I hadn’t been into Manteca, much less Tracy, for nearly 3 weeks. Would the outside world still be the same? Had we degenerated into some unrecognizable Post-Pandemic wasteland? The panhandler outside the gas station let me know not much had changed. Who panhandles the Chevron off the highway near Mossdale bridge?! Head east my friend – there are fertile pockets on Airport Way.
The 24-hour Vet, while open, was in lockdown — nobody allowed inside. This presented a huge problem. Bluey isn’t the footloose and fancy free kind of dog Banshee is. He has never attended a black tie dinner party at Dan Eavenson’s house or had mimosas with Jolene Peters after a morning yoga session at Studio Joy.
He in fact is a full on psycho. The intermittent whines in between each sneeze let me know he believes he thinks he is being driven to his death. He hates being in my Jeep. Whereas Banshee treats it like we are in a buddy cop movie, stationed on the passenger seat wanting her window cracked to be able to smell crime.
I’m greeted outside by a nurse in mask. But my face was uncovered. I felt like someone underdressed for a party they never wanted to attend in the first place. We skip the formalities of my exposed piehole and get on with business. Bluey is on a leash for the first time ever and is going full Houdini in his attempts to remove it.
For all his pensive traits and Queensland Heeler mannerisms, he is a sweet and gentle pup, and the vet is assured he does not bite. (For all I know they ball gagged him as soon as he got in - he’s a dog and has been pretty hush on the details). He is dragged inside.
I’m forced to sit outside like an expecting father in the 50s. A few feet down from me is a woman in her 20’s. She is sobbing, and clearly distraught over her dog situation. Had it been hit by a car? Was it being put down? Do I break the 6-foot barrier and console?
Luckily the front door opened before I had to turn superhero. “Ma’am, is there a chance your dog may have gotten ahold of an edible?” asks the Masked Vet.
“Ohh my God, that’s what I thought, but was embarrassed to say,” responded the Lady with druggo dog.
This ladies Pug was high?! I could feel the elephants dancing in my head. My poor Bluey is in there just a snottin’ and a sneezin’ and your dog is here “on a good one?”
I’m no vet, but vanilla ice cream and fluffy blankets should help.
It was nearly 30 minutes before anyone came outside to congratulate me on having a drug free dog. “It does appear he more than likely has a foxtail, or some type of thistle lodged in his nasal passage. But it is hard to tell without scoping it,” said the Masked Vet.
Yeah, no s**t, I’d already served up that info. What were you doing the last 30? Critiquing the finger paintings Cheech the Pug had made during his visit? The Looney Tunes were now blaring — “What’s up Doc?!”
Then she handed me the clipboard of all things unnecessary, a long list of big words, punctuated at the bottom with a bold number.

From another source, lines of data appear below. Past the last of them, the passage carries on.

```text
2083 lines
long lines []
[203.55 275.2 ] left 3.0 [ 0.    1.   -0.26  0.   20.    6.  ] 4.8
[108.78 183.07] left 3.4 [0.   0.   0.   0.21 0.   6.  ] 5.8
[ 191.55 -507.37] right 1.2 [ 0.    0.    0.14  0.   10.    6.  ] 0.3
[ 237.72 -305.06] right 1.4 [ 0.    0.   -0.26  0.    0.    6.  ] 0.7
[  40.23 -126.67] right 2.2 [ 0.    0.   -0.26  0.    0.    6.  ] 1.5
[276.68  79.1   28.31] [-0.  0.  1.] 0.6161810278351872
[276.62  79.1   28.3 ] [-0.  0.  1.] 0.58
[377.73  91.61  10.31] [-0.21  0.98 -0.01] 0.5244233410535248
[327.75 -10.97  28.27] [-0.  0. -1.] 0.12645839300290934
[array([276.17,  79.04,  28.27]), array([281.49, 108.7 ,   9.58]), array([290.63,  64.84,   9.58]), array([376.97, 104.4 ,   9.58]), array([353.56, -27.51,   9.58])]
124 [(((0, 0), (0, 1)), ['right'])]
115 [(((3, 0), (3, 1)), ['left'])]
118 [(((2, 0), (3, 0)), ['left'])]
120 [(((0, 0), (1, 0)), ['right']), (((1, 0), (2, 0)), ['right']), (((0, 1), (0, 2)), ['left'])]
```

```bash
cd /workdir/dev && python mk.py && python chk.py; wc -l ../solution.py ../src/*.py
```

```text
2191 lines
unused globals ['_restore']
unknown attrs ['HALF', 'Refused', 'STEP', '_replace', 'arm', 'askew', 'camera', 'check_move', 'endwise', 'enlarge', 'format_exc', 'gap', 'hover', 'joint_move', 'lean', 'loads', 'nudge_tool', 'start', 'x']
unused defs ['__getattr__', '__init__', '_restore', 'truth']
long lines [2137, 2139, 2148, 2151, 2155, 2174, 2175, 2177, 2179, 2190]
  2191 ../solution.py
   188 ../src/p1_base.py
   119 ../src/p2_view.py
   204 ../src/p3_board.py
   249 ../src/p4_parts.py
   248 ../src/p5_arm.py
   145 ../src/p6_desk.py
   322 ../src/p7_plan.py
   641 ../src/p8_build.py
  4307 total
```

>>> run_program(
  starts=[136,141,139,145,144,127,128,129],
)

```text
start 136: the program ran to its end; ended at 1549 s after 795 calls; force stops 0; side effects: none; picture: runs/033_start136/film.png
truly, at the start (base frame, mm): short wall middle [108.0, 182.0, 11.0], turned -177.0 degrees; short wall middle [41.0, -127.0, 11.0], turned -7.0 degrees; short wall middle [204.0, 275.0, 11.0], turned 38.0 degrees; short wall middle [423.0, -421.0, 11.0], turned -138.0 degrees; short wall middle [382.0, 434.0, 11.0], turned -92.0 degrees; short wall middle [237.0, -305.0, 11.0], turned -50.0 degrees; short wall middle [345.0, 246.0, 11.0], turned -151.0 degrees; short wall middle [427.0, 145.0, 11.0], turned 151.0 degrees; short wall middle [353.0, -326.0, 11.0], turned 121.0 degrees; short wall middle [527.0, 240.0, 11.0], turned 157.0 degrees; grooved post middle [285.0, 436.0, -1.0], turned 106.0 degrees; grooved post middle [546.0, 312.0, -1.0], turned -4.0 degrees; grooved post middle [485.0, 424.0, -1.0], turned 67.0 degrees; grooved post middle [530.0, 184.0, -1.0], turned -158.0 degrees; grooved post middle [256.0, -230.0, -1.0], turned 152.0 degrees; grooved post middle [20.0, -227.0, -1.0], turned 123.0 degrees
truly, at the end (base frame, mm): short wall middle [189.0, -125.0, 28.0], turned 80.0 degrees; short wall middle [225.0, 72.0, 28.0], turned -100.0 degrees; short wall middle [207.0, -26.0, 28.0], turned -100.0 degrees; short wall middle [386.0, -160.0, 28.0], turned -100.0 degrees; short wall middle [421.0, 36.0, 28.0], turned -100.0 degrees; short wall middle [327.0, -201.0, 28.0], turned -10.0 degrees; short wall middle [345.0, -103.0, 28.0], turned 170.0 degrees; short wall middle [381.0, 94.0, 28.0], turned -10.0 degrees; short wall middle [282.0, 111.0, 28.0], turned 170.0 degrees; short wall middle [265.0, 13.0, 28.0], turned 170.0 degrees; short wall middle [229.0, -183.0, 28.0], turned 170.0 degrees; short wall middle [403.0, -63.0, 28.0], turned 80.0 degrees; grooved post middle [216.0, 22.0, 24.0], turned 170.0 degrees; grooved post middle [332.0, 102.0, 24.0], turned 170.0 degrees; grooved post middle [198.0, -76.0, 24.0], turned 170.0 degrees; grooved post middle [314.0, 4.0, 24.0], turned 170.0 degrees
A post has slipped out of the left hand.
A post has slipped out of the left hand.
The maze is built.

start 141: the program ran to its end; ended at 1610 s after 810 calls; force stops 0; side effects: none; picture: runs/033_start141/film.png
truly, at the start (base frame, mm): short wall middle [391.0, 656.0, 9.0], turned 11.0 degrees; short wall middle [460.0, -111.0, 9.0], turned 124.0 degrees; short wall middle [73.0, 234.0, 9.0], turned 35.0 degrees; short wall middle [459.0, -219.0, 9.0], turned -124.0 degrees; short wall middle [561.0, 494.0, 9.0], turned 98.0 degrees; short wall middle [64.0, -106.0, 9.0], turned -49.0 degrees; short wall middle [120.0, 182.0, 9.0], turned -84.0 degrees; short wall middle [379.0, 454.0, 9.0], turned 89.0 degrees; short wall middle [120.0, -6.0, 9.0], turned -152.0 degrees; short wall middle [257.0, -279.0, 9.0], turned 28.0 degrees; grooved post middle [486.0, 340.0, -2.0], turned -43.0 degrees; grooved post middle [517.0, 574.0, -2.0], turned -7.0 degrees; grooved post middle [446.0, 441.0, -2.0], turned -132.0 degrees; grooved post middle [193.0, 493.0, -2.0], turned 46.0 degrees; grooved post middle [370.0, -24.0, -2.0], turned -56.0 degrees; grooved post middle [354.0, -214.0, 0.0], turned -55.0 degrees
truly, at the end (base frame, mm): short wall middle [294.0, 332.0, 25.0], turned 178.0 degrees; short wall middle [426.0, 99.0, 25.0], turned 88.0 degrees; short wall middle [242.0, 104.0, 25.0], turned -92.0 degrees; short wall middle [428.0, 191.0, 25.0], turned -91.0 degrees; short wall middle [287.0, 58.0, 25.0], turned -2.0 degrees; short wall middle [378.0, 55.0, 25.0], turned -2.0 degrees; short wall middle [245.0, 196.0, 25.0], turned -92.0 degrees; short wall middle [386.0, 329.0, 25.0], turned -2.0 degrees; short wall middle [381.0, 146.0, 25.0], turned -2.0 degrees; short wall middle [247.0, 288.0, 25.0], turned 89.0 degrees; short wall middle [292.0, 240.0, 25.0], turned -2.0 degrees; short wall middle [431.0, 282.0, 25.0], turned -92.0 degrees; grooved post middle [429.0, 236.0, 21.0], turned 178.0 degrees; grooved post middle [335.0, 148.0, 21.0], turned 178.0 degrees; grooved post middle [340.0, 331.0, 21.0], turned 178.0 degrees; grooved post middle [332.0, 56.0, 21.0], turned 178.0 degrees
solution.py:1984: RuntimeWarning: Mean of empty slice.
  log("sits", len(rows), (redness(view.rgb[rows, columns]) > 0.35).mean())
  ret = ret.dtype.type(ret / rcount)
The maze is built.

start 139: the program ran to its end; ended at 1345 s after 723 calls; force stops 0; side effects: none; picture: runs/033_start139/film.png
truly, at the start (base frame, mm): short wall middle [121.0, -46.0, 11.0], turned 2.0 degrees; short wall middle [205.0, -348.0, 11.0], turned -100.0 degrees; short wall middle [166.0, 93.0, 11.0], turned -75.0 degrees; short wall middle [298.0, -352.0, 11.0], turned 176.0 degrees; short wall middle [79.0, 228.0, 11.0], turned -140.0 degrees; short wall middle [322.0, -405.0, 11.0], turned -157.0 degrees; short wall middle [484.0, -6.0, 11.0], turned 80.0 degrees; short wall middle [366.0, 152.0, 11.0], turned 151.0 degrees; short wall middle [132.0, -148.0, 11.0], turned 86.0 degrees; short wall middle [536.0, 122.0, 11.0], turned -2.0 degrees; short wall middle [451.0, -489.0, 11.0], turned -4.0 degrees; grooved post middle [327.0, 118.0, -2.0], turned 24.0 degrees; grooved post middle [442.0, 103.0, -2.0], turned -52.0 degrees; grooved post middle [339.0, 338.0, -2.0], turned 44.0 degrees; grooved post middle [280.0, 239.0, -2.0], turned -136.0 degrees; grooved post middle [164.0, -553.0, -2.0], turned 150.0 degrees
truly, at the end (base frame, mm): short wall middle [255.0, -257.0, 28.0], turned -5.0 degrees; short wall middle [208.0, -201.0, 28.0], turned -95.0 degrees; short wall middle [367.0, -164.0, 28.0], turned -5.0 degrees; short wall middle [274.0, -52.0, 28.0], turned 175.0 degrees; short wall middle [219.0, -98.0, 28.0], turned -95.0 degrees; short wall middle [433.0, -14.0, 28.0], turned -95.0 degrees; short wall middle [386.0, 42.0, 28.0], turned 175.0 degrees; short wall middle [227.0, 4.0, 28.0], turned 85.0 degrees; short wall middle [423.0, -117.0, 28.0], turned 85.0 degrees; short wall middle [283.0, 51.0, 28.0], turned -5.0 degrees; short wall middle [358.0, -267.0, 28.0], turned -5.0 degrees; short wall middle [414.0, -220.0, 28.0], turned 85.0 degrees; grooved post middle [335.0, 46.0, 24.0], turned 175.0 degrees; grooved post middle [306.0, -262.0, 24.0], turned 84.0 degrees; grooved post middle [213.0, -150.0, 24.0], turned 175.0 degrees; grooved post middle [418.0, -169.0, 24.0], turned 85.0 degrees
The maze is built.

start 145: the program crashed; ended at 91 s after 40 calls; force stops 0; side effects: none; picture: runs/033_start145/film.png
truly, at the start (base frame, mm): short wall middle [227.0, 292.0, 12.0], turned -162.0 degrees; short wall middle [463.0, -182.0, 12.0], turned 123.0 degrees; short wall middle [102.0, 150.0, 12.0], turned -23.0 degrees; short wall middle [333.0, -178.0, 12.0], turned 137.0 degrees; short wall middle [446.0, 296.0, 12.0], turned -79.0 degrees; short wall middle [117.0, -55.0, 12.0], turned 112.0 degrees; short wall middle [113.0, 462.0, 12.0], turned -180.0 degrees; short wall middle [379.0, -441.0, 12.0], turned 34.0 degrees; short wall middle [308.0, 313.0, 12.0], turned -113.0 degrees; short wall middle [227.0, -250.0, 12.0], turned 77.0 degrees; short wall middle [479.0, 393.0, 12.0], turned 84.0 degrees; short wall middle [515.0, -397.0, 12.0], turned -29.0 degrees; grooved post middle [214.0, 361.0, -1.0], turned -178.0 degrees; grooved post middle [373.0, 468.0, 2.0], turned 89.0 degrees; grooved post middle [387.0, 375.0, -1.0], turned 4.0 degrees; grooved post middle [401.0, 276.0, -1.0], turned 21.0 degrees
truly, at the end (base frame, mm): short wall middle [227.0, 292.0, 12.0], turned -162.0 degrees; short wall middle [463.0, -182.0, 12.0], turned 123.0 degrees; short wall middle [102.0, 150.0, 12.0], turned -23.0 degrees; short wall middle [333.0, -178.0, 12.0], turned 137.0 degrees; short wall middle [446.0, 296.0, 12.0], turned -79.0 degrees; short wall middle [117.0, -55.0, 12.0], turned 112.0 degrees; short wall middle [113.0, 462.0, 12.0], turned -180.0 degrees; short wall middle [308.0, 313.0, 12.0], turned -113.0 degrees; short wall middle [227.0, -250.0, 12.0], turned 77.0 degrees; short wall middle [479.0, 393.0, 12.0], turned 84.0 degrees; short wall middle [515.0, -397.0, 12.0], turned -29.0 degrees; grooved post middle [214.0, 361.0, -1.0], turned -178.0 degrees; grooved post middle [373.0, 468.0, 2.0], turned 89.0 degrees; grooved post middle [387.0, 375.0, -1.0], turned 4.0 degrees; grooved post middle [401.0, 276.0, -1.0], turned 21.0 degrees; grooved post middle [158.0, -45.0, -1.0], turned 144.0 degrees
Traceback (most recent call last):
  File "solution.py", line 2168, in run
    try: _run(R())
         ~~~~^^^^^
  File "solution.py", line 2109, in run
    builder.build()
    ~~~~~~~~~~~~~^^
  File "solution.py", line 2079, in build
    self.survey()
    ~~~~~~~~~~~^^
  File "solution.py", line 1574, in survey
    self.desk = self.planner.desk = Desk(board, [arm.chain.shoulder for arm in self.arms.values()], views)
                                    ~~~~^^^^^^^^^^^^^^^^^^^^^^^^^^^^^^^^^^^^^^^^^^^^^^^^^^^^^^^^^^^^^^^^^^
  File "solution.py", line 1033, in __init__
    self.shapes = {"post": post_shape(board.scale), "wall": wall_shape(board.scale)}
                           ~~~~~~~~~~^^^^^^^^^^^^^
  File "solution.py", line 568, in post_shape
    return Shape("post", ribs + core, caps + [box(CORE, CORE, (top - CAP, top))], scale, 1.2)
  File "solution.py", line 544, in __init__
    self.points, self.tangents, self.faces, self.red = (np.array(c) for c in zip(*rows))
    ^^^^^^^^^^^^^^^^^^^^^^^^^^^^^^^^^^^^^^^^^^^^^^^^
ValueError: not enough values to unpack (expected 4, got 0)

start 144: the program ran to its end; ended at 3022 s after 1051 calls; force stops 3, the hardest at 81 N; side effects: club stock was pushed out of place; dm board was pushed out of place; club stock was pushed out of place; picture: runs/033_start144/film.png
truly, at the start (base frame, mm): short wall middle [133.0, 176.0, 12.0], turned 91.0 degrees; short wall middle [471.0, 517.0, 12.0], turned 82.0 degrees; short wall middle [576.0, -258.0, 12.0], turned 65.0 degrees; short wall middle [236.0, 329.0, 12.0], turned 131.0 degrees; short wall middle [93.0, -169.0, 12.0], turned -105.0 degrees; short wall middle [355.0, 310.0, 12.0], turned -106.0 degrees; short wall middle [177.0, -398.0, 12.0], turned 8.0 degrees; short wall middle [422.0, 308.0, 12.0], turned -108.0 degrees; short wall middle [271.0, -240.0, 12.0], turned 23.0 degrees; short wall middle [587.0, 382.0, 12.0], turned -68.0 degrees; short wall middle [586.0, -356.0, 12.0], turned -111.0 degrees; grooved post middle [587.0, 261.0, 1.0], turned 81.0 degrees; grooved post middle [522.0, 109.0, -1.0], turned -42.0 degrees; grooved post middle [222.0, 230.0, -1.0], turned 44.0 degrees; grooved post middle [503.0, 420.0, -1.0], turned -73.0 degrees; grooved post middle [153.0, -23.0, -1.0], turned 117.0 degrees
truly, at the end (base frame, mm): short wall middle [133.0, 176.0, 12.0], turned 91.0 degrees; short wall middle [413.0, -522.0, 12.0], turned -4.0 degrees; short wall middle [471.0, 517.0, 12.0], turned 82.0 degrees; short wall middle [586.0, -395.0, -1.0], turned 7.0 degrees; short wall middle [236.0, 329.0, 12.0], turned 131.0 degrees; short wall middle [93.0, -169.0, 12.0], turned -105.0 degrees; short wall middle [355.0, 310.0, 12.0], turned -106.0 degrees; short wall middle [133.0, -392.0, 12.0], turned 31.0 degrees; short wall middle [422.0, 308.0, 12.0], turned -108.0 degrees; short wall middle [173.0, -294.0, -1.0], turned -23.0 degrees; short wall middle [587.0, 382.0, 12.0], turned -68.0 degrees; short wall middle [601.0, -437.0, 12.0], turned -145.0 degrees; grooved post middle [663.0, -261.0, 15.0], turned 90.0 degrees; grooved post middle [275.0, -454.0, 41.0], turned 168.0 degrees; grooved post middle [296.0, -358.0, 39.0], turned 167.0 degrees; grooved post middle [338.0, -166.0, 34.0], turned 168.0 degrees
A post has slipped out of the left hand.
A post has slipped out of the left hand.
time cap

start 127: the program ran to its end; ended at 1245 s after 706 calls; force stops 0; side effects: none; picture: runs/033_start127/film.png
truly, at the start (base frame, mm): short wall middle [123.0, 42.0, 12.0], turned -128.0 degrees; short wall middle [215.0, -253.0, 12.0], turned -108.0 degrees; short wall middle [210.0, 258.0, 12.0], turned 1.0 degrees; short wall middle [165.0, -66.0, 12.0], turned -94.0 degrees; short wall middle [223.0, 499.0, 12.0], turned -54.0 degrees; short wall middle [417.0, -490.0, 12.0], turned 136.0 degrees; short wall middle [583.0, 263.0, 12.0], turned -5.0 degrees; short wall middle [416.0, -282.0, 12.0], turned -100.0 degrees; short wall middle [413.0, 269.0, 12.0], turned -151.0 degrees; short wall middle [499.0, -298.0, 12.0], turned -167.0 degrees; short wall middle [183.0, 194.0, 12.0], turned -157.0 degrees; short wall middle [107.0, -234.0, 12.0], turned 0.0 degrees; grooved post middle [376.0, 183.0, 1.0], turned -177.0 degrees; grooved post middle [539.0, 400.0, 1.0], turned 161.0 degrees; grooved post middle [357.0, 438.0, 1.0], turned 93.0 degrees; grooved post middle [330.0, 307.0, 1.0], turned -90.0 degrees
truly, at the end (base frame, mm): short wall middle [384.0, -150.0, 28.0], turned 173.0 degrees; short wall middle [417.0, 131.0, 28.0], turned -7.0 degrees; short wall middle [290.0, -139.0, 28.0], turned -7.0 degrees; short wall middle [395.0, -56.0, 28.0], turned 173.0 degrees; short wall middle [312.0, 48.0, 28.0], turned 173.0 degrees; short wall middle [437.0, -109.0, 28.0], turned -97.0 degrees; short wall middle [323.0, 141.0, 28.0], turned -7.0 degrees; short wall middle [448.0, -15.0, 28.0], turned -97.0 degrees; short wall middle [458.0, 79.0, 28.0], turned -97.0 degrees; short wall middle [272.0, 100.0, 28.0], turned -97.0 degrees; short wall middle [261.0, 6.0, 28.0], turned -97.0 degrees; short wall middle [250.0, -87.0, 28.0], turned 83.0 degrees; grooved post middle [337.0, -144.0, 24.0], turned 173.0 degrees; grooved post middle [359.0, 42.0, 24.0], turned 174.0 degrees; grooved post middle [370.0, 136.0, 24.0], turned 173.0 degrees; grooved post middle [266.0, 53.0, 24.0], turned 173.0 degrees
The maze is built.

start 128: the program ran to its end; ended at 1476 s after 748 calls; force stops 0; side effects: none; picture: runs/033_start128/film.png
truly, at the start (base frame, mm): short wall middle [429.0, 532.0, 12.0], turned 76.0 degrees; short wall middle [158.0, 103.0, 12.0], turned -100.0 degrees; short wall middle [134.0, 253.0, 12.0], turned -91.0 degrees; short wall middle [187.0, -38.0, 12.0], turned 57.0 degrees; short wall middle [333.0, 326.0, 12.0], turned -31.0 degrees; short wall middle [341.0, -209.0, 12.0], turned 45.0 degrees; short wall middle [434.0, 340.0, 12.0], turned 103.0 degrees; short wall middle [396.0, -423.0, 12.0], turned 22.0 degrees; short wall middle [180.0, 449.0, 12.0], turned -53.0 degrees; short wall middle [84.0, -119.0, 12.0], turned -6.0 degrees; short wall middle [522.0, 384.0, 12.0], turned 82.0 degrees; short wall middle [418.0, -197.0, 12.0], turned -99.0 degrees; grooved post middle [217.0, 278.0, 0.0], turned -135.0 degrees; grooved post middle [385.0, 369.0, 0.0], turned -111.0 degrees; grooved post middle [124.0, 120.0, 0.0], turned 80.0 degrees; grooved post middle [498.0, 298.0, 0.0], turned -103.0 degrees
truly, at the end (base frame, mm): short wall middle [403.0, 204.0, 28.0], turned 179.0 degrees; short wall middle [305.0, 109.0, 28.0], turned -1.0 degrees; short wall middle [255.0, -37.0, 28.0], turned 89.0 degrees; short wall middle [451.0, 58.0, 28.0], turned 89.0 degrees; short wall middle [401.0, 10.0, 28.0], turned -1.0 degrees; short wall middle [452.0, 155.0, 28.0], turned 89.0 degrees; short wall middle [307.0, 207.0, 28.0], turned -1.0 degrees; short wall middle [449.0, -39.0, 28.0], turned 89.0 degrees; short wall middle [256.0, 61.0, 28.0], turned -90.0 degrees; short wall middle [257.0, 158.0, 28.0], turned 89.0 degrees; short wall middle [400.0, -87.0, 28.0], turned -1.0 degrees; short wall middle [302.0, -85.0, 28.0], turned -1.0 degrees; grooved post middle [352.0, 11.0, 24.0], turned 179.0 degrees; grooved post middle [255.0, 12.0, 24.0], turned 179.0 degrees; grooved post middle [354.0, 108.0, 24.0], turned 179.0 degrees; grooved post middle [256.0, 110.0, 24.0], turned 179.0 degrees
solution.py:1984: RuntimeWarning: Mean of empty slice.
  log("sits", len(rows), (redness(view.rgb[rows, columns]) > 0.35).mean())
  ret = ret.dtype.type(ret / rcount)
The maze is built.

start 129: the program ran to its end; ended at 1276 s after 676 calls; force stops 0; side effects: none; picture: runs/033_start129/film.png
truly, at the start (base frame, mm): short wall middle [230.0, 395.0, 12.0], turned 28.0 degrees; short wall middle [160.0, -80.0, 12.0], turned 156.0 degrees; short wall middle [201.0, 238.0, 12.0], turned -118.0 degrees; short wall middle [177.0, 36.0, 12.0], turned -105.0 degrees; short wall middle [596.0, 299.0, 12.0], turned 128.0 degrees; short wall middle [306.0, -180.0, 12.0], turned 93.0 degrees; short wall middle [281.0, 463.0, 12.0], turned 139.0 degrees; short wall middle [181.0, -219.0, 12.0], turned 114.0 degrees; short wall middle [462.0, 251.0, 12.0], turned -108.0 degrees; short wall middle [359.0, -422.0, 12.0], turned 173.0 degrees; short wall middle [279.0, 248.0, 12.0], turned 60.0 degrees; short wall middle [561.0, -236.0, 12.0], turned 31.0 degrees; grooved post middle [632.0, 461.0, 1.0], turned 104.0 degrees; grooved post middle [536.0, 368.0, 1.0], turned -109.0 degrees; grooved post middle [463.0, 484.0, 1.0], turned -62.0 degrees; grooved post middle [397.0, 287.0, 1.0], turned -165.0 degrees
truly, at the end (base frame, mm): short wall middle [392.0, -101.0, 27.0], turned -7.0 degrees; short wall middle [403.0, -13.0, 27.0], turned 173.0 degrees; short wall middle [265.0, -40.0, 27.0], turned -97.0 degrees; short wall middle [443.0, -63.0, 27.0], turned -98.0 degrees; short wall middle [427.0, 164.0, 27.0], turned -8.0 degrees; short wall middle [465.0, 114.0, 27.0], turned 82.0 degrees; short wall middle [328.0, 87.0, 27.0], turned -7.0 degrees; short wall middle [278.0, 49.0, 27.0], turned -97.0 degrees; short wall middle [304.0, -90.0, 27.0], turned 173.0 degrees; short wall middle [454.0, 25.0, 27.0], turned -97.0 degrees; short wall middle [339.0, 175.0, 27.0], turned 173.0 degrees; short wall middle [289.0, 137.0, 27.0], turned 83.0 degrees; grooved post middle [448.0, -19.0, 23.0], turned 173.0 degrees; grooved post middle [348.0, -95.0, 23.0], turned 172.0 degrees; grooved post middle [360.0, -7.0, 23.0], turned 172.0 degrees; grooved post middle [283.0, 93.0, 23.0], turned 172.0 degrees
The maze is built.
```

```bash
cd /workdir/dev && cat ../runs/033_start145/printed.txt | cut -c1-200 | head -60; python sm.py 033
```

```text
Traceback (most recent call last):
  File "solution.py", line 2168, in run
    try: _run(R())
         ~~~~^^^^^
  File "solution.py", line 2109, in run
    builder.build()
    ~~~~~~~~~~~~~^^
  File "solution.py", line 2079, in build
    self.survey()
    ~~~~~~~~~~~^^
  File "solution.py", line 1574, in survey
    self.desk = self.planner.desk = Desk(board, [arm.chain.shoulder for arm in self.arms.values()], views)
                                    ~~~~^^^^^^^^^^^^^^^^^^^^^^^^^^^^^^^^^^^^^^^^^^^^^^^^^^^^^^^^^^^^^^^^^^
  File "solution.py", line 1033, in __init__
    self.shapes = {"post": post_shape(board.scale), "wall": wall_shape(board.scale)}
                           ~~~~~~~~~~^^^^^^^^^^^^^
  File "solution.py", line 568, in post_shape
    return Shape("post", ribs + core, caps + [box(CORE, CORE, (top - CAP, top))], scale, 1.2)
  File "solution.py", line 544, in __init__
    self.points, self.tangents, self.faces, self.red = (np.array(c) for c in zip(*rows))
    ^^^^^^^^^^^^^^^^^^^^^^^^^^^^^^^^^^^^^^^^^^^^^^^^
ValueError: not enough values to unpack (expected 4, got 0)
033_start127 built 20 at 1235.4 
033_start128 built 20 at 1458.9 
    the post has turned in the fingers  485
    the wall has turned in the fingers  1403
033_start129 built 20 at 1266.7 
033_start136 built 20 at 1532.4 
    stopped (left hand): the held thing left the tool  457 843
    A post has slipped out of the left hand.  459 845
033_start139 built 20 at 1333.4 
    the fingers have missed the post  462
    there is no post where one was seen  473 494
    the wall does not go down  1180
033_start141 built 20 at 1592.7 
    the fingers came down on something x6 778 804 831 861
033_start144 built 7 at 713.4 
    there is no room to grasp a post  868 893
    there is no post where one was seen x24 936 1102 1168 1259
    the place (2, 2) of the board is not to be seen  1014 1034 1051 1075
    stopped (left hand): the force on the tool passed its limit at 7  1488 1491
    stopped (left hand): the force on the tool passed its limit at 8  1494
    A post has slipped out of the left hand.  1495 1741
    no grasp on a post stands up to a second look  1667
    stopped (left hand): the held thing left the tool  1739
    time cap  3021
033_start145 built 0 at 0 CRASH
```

$1,215. (*cue the music to Crazytown)
She prattled away at the reason for each overpriced stanza. At one point I think Banshee even grabbed the clipboard and shrugged in disgust.
“Look Doc, I’m asking you to yank a booger out of his nose, not build a gazebo around his hot tub” I thought to myself. Feeling the phantom crunch of my Bugs Bunny carrot as the elephants twirled inside my skull.
C’mon Hawkeye Pierce, aren’t we at the mercy of wartime procedures during a pandemic? How about we just keep this surgery off the books – Colonel Potter will never know. Let’s head over to the tent for a few M*A*S*H Martini’s, then shove some long tweezers down this mutt’s schnoz.
She insisted that he required anesthesia. Huh? I once had a handful of splinters at the ripe old age of 6 – I think my grandfather gave me a swig of brandy then proceeded to perform makeshift surgery while I wriggled. Certainly, a dog with roots in the outback of Australia can withstand a little nose spelunking. But she wouldn’t hear of it.
Could we just call the lady with the drug pug and my Bluey could have a quick hang session in order to sedate?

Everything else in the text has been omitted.